Vejo por aí uns e outros louvando a velhice como se isso fosse a melhor coisa do mundo. Não é, claro que não é, principalmente numa sociedade que é inimiga ferrenha da velhice e devota e amante incondicional da juventude e de tudo que é novo. Envelhecer é uma inevitabilidade. E eu tenho procurado envelhecer sem noias nem paranoias para não me entristecer e nem ficar para baixo, como eu fiquei tempos atrás durante uma crise de meia idade que eu, felizmente, consegui atravessar logo. Eu tenho plena consciência de que já não possuo a pele viçosa dos meus vinte anos e que não sou mais atraente como em um tempo eu fui. A relação com o nosso corpo vai se modificando com o passar dos anos; nós vamos nos dando conta de que o que antes fazíamos com a maior facilidade e desenvoltura não conseguimos mais fazer do mesmo jeito. E, da mesma forma que muda o convívio pessoal com o nosso corpo, também muda o modo como ele é visto e notado pelos outros - ah, gente, ter ouvido, semanas atrás uma criatura de vinte e dois anos dizer que eu, nessa idade, era e sou o sonho de consumo dela me encheu dessa vaidade boa danada que às vezes nós sentimos. Não é todo dia que se escuta uma coisa dessas sem precisar oferecer nada em troca e nem pagar sequer um centavo por isso. E eu aproveitei para realizar o sonho da criatura, claro, porque o negócio é bom e eu gosto.

Nossa, 50 anos de idade! Olho para a minha figura no espelho e vejo claramente o que o transcurso do tempo causou em mim. Mudei por fora mais do que eu mudei por dentro. Por dentro eu continuo um sujeito chato, individualista, chato, cheio de vontades, rancoroso e impaciente. E sei que eu sou capaz de praticar atos admiráveis de generosidade, bem como ações as mais mesquinhas. Ah, mas eu também aprendi a ser libertário e a dar à minha vida um senso de responsabilidade e de compromisso fiel a tudo aquilo em que eu acredito.

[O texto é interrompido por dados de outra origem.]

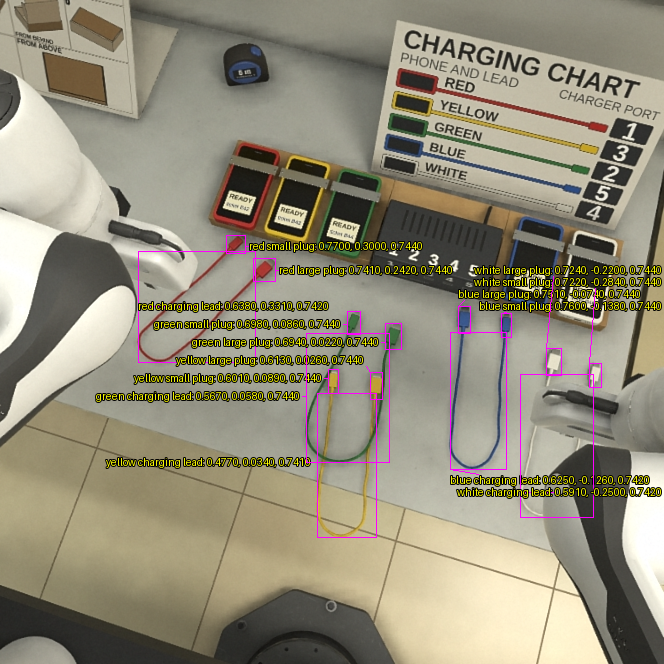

Não lamento, não quero lamentar nada que eu vi, senti, provoquei, experimentei, desejei, recusei, esqueci, causei e abandonei no caminho, no longo caminho que eu percorri para atingir o marco destes 50 anos de idade.

Vocês querem saber se eu sou feliz? Ah, e isso é lá pergunta que se faça a alguém que é livre e que segue confiante na estrada da vida? Gente, a felicidade não é vital como o é o oxigênio, por exemplo, do qual precisamos permanentemente; a felicidade são os bônus que, aqui e ali, vez por outra, nós alcançamos nos estágios do jogo desafiador e repleto de obstáculos e aventuras que é a vida; e jogo é jogo; e jogo, como vocês bem sabem, nem sempre se ganha. Hoje, felizmente, eu ganhei.